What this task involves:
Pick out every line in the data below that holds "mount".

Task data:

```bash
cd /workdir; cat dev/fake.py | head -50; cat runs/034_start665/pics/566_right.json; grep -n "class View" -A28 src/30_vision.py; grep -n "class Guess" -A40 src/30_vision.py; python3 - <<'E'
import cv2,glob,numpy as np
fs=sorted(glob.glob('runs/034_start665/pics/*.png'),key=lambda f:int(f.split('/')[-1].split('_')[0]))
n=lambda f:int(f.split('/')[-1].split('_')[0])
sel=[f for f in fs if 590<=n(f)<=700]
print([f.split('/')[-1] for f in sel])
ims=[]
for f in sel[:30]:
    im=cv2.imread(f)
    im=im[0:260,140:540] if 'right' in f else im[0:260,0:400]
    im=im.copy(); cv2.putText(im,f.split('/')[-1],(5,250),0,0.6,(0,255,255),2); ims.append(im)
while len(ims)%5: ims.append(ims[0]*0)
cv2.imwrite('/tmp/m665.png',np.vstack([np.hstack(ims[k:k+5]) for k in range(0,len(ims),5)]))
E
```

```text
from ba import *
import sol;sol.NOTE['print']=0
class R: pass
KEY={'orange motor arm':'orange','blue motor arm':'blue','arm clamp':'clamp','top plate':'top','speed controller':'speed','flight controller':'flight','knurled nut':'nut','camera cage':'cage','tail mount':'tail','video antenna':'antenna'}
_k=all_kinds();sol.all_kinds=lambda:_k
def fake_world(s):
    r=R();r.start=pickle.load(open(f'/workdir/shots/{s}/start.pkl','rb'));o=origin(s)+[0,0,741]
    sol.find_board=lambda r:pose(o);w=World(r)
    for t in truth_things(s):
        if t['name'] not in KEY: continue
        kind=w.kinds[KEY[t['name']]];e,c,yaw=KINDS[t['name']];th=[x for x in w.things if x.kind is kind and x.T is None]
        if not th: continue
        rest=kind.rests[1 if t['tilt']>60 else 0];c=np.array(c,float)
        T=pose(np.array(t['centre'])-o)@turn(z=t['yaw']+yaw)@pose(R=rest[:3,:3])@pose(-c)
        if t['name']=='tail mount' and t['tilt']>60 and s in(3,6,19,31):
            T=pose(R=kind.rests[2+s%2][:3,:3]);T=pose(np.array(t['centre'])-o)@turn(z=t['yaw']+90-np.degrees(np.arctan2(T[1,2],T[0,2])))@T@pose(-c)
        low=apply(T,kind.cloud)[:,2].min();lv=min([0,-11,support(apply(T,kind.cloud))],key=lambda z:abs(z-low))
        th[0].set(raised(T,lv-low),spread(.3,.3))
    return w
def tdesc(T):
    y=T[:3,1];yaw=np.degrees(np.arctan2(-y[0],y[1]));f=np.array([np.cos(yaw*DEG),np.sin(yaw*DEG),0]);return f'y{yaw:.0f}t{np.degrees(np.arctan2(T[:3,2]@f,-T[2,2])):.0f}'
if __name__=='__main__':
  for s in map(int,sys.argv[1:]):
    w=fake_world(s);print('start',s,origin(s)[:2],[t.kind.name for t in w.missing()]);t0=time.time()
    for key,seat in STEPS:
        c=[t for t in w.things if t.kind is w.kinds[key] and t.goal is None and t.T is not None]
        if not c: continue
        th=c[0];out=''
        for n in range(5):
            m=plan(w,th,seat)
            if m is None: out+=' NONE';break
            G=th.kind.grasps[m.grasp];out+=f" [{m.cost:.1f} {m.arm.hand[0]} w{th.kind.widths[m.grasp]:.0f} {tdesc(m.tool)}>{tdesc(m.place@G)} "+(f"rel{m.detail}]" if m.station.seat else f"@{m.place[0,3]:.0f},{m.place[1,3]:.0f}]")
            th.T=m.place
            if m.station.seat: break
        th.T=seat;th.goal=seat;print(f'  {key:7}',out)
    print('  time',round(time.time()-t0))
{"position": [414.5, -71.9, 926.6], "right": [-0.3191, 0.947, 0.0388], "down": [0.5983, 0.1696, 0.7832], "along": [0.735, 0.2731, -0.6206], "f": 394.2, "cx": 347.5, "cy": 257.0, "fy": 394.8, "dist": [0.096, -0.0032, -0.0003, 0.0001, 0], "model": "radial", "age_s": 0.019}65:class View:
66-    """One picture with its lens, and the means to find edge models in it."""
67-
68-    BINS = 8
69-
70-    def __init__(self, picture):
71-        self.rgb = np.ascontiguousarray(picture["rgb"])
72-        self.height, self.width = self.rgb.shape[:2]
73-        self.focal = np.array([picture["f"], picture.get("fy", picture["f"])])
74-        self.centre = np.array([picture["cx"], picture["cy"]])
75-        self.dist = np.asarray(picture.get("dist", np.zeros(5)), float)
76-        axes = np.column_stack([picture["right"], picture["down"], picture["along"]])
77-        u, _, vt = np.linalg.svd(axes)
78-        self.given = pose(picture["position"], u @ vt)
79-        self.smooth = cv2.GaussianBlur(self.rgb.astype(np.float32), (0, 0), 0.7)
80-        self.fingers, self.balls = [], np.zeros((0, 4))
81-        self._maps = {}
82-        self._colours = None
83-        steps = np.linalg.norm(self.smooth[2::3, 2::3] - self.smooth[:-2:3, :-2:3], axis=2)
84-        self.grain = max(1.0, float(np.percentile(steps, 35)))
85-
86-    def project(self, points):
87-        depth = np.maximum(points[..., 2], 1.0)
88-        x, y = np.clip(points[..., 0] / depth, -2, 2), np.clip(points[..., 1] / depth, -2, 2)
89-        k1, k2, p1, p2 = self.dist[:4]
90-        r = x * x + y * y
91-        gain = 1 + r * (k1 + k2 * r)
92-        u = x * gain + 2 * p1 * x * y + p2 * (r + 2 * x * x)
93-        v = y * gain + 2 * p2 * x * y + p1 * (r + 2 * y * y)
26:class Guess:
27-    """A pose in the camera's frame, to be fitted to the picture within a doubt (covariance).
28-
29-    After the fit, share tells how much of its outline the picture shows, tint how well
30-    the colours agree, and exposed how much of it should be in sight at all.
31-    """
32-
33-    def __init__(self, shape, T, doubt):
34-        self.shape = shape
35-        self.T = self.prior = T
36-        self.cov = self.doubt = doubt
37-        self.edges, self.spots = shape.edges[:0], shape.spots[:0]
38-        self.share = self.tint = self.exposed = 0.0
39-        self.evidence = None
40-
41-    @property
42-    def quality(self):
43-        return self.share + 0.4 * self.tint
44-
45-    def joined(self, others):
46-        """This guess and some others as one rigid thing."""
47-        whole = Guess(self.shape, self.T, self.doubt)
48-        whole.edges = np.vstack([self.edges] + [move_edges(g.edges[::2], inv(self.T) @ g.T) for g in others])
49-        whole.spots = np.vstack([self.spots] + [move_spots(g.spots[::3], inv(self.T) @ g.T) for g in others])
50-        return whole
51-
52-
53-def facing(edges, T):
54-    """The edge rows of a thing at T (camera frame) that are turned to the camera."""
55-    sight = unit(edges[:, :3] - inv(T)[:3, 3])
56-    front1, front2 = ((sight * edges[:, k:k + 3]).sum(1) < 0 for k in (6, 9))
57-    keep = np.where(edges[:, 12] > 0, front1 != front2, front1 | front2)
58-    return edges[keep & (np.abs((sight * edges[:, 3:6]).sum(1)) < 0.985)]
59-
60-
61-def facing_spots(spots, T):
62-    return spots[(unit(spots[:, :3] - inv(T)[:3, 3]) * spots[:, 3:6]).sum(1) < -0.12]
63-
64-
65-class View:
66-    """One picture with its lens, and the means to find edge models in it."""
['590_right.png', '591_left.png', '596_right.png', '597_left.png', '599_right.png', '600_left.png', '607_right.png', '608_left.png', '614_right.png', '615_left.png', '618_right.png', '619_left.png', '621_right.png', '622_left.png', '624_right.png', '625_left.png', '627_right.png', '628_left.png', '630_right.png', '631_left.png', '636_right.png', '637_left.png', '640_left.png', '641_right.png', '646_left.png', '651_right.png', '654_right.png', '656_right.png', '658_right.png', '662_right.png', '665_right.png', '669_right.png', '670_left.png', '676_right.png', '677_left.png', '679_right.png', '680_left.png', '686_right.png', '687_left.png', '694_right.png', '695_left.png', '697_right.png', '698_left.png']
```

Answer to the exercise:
KEY={'orange motor arm':'orange','blue motor arm':'blue','arm clamp':'clamp','top plate':'top','speed controller':'speed','flight controller':'flight','knurled nut':'nut','camera cage':'cage','tail mount':'tail','video antenna':'antenna'}
        if t['name']=='tail mount' and t['tilt']>60 and s in(3,6,19,31):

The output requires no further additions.